Esthetics
Assessing Occlusal Plane/Midline Cant Problems
By Robert Winter on June 12, 2013 | 3 comments
At the time you try-in a patient's final restorations, if there is a cant to the occlusal plane or midline, you can follow these steps to assess or rectify the situation.
- Evaluate the restorations on the mounted cast. Place the restorations on the master cast, which has been mounted on the articulator.
- Determine if the occlusal planes and/or midline are canted or level to horizon. If it is level on the mounted cast but not intraorally, an error was made in the facebow transfer.
1. Evaluate the restorations intraorally.
- Try-in all the restorations individually and confirm the proper marginal integrity.
- Try-in the restorations two at a time to check and adjust interproximal contacts. A frequent cause of canted restorations or poor marginal integrity, are tight interproximal contacts.
- Evaluate the occlusal plane and midline with the patient standing in front of you.
2. If there is a cant that needs to be corrected in the laboratory:
- Temporarily seat the restorations.
- If the restorations are crowns, seat them with a very small amount of Mock 2 (or Mock Slow if you require more time for this procedure). If they are veneers, you may need to use a temporary cement to lightly secure the restorations to the tooth.
- Take a facial photograph of the restorations with the patient standing in front of a horizontal line, lips retracted, level interpupillary line, teeth slightly apart (1-2 mm) so the maxillary and mandibular occlusal planes can be seen. Align the lens of the camera at the level of the maxillary arch.
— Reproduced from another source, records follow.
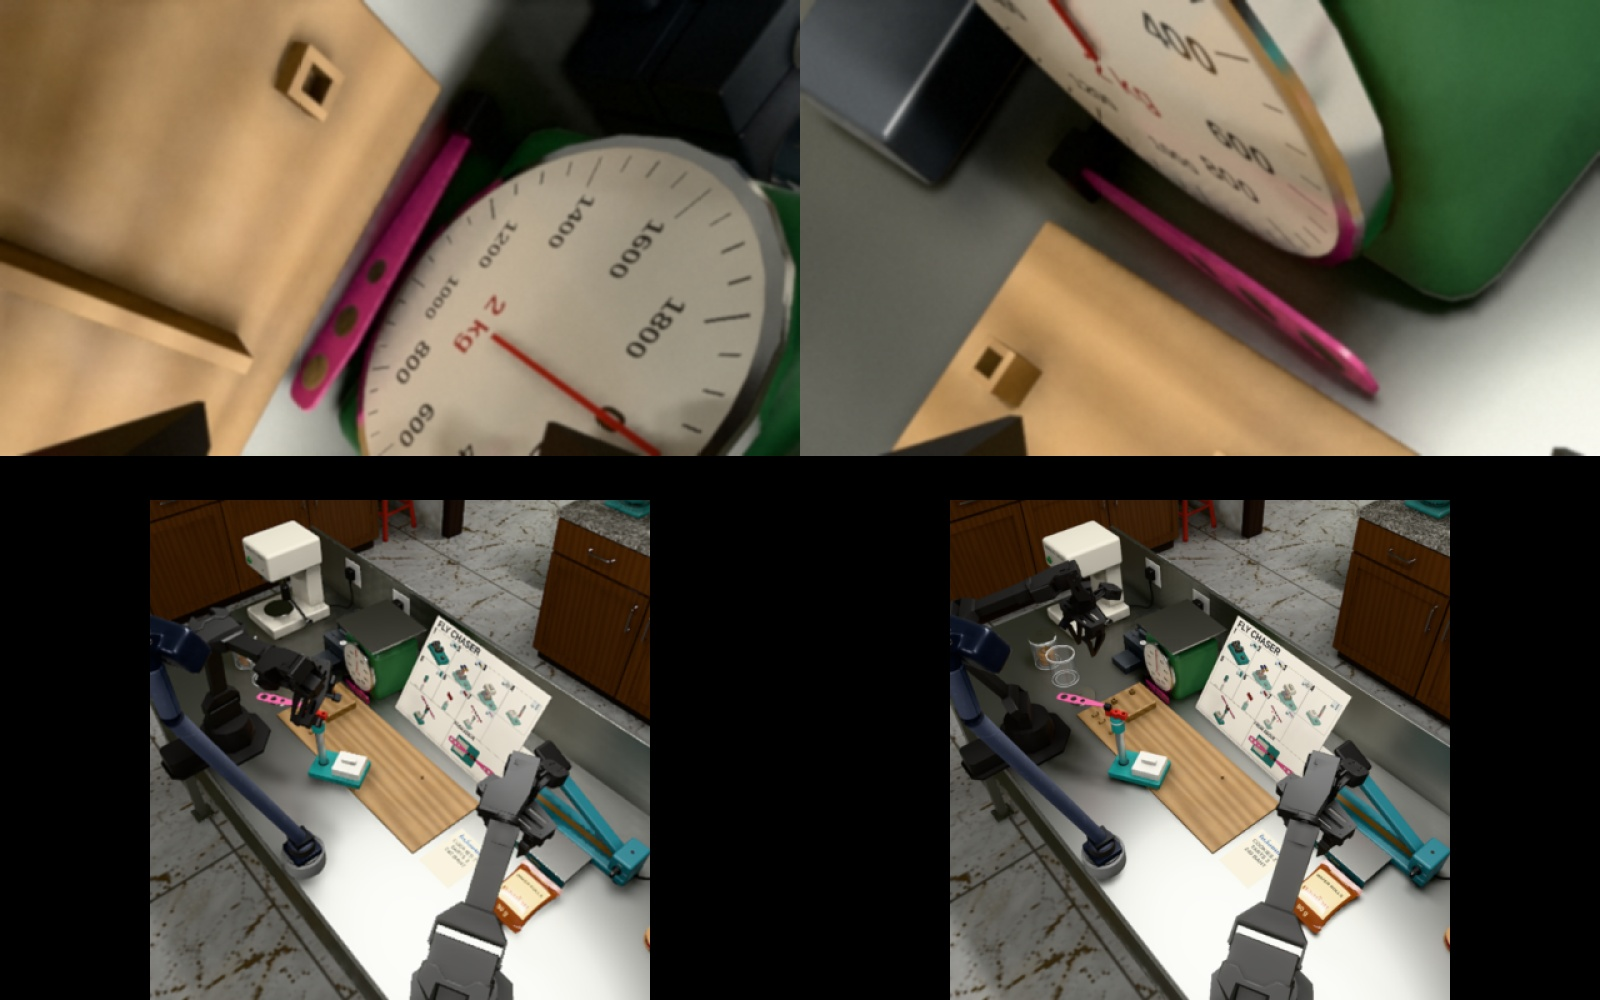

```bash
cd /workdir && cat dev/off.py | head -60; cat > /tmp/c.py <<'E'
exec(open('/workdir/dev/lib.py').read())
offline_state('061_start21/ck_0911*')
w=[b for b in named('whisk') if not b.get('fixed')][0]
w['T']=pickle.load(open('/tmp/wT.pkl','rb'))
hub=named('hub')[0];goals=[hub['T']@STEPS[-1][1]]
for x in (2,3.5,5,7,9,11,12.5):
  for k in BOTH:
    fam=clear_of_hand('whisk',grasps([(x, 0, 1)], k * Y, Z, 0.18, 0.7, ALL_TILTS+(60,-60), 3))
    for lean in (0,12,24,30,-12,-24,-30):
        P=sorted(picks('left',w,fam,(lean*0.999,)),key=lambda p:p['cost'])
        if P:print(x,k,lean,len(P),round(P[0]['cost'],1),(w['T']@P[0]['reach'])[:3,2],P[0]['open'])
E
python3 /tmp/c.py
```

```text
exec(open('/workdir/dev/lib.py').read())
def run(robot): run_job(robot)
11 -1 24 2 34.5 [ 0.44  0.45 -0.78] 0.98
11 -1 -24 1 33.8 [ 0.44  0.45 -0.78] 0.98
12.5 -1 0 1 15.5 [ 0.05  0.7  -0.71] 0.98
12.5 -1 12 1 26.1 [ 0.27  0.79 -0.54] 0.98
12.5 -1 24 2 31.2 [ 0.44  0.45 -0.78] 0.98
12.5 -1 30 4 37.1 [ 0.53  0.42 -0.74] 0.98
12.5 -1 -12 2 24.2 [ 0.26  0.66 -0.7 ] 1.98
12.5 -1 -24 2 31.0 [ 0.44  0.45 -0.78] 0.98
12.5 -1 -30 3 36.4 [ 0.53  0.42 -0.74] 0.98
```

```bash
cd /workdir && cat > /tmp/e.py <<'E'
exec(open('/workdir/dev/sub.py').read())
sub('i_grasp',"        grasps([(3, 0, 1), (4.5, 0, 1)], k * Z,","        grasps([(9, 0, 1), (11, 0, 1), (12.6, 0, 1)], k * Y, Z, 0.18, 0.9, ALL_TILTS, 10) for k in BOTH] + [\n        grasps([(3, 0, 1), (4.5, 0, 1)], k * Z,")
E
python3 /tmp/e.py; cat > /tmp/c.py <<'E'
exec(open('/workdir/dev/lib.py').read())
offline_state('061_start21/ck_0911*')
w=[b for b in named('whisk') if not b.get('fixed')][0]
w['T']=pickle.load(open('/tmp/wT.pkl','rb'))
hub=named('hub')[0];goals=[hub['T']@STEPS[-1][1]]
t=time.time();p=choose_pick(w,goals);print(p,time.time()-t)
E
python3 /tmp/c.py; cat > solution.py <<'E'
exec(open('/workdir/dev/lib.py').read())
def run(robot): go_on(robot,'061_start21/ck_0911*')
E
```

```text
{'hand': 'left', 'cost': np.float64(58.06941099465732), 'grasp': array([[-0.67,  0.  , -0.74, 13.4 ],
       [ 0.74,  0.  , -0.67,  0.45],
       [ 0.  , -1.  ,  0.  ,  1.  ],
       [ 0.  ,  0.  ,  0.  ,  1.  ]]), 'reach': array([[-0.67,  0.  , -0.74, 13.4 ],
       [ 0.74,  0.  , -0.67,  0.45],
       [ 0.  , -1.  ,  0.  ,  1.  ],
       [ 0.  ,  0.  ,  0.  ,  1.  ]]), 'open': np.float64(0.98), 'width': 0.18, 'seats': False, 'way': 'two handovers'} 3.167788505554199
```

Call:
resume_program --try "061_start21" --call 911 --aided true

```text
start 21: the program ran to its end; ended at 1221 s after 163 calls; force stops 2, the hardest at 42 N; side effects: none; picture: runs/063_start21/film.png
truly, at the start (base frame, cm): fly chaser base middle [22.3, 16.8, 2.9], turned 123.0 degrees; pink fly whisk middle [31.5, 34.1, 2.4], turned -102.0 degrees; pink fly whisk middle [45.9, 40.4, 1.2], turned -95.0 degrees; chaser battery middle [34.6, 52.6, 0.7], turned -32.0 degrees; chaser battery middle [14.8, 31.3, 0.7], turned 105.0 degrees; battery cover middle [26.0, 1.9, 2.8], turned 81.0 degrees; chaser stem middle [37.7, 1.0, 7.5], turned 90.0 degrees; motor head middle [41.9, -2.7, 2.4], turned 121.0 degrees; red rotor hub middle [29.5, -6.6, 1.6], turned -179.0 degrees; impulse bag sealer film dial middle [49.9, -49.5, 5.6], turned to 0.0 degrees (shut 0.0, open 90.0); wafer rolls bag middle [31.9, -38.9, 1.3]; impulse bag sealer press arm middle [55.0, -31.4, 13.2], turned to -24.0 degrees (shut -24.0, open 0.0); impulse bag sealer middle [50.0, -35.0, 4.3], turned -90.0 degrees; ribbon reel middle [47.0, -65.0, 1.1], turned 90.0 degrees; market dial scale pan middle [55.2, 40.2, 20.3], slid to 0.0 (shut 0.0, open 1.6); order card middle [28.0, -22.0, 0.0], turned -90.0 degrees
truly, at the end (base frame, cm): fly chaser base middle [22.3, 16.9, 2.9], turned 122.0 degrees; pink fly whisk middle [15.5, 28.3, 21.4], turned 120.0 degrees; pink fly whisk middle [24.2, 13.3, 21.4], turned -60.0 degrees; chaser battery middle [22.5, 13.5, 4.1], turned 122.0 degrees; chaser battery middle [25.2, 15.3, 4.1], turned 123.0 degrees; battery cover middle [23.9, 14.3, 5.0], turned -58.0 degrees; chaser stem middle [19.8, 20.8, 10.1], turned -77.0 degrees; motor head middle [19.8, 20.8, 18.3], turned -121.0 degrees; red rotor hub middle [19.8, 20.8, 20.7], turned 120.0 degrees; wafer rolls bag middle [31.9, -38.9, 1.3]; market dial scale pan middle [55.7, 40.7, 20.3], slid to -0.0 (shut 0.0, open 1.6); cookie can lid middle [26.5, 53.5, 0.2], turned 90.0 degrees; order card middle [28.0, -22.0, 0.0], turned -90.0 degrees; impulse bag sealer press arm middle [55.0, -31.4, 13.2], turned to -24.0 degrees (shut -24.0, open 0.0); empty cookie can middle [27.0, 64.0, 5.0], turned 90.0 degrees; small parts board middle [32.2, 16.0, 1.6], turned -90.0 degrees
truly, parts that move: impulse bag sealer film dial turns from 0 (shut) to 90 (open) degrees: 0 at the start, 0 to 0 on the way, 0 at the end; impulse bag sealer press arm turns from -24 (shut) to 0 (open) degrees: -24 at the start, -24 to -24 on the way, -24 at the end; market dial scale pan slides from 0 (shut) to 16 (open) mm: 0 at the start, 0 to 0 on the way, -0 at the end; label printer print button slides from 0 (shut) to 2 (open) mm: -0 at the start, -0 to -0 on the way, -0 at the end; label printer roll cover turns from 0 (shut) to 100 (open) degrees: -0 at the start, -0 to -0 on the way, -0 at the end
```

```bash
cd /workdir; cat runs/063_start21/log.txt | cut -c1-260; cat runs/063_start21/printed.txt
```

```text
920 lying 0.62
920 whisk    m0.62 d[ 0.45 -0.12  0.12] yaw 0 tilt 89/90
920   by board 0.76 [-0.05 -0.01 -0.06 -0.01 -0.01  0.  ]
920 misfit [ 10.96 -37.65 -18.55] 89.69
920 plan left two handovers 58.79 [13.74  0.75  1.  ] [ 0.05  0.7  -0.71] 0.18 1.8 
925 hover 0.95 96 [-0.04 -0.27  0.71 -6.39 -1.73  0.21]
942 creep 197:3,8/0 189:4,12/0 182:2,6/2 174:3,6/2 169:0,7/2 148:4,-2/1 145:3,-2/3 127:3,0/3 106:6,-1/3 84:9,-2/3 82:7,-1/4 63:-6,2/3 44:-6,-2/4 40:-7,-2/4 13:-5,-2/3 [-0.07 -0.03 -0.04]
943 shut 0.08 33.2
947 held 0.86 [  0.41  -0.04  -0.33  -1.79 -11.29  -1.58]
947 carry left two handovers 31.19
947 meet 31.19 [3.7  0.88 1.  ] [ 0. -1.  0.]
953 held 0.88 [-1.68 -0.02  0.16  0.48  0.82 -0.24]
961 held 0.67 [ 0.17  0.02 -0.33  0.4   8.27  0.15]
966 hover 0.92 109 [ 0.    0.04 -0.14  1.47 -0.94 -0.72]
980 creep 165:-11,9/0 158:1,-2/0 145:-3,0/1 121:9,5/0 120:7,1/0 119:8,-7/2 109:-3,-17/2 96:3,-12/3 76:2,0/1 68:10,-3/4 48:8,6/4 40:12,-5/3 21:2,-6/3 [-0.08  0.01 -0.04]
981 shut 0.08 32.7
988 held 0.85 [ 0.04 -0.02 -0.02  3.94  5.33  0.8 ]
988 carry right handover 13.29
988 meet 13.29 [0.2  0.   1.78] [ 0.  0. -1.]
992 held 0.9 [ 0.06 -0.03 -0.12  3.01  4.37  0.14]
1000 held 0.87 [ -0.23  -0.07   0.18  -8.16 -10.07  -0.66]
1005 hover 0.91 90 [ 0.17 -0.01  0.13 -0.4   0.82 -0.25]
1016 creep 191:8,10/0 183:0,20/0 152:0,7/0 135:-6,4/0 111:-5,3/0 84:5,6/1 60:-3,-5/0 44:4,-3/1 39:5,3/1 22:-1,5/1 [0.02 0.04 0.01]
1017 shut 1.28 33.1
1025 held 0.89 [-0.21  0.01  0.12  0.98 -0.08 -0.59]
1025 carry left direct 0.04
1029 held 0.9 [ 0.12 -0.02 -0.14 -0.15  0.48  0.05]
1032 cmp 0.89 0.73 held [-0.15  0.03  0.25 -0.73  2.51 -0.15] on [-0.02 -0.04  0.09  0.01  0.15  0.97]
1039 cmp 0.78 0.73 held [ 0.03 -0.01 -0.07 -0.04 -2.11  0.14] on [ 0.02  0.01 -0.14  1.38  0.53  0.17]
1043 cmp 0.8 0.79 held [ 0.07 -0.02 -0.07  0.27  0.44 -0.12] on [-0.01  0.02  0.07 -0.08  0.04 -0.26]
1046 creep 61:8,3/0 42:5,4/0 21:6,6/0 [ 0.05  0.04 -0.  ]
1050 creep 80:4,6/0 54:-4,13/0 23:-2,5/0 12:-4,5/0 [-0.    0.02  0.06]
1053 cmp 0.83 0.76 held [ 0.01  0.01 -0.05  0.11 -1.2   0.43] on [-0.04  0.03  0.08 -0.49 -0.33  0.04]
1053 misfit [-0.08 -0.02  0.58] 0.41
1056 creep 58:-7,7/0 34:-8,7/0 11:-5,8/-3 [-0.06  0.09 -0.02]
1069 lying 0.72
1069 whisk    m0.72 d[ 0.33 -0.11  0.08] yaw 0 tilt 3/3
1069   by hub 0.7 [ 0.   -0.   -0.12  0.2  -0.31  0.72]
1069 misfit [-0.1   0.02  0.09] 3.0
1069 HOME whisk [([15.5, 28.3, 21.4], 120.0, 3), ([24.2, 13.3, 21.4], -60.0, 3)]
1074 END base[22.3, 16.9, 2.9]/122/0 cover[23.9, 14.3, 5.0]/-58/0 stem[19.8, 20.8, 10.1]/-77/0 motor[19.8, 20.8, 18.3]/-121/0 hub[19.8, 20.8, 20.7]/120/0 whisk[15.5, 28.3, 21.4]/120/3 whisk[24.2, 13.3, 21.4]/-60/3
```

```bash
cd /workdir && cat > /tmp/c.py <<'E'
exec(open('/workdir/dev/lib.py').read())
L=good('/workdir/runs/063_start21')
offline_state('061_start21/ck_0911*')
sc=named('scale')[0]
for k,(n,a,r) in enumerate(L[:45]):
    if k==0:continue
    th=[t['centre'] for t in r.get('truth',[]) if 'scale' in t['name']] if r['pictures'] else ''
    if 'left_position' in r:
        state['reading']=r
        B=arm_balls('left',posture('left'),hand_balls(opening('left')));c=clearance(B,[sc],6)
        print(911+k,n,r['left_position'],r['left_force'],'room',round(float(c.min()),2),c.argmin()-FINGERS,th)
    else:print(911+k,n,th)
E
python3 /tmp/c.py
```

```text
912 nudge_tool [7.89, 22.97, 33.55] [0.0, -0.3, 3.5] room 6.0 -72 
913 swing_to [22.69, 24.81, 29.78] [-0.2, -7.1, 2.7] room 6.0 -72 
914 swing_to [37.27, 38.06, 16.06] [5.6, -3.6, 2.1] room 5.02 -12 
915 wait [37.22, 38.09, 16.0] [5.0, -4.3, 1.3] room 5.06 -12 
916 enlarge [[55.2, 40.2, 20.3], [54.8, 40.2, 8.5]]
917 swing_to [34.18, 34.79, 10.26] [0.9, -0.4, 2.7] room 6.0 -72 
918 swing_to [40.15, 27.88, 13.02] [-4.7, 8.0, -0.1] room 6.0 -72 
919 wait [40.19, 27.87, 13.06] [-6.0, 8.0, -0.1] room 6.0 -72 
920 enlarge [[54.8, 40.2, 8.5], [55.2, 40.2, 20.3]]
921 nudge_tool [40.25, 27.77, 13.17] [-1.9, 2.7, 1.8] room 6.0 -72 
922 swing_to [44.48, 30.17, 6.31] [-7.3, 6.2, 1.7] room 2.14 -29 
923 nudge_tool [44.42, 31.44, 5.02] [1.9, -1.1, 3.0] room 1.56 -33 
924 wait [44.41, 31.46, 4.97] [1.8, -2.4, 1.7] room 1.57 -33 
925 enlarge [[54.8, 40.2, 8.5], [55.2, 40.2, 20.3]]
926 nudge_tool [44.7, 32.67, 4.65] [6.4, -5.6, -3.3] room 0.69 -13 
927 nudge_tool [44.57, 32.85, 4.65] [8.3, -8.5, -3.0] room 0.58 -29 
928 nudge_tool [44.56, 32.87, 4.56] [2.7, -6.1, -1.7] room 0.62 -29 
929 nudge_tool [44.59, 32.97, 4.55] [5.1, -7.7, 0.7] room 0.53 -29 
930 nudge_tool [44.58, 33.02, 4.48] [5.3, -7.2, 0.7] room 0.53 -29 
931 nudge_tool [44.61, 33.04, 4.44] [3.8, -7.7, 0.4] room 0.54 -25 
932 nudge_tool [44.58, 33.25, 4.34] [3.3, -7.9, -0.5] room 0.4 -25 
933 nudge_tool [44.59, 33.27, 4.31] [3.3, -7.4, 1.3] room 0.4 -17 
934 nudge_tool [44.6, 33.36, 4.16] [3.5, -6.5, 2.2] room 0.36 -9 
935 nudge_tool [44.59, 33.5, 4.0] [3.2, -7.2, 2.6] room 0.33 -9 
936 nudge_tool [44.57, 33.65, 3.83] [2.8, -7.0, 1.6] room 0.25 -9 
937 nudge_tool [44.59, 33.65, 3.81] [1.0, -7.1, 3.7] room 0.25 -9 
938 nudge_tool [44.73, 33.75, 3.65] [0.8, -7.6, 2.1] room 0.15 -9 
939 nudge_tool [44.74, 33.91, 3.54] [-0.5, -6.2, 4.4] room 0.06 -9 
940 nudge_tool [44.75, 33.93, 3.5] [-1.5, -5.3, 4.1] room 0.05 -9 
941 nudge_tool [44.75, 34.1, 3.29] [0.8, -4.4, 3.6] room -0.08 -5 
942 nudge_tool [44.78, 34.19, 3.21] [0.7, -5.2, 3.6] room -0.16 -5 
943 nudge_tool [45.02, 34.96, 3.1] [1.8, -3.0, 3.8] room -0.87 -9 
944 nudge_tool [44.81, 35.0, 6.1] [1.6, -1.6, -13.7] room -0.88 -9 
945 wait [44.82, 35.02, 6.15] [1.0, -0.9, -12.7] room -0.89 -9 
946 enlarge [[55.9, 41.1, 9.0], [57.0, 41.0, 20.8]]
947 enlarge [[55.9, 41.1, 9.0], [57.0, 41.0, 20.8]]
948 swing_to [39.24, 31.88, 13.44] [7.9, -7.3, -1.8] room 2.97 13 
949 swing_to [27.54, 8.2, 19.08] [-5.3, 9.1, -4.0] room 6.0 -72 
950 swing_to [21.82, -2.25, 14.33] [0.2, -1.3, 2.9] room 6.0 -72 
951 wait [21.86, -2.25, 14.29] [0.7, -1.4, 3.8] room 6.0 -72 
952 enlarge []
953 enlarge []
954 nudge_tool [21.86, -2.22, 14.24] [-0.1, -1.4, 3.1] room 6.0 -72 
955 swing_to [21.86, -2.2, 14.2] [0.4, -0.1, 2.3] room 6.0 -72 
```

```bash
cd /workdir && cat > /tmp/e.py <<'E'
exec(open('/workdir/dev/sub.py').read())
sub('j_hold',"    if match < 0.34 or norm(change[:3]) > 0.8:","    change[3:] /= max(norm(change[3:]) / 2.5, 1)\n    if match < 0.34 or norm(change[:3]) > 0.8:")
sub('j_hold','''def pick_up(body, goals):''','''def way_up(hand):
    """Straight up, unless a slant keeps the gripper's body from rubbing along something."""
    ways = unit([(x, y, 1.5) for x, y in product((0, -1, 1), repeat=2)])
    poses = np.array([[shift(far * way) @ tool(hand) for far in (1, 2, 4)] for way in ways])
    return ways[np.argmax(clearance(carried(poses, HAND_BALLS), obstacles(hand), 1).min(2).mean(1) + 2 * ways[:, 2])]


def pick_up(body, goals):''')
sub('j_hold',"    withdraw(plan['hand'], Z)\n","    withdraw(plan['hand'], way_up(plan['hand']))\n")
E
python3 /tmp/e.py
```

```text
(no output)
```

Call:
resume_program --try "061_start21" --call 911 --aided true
This photograph must show the cant which needs to be corrected.
- Take a new facebow with the restorations temporarily secured to the teeth. Be certain to level the facebow with the patient standing. Photograph the facebow transfer with the level line behind the patient.
- Return all of the original information and casts to the laboratory along with the new facebow transfer and photographs.
- Fill out a new prescription identifying the corrections needed including completing the diagram of the occlusal planes and midline relative to the interpupillary line and horizon.
Using the new facebow transfer, the laboratory mounts the original master cast with the restorations in position. If the new mounting and photographs all accurately represent the clinical situation, the laboratory and the dentist can both be confident in the corrections that are made.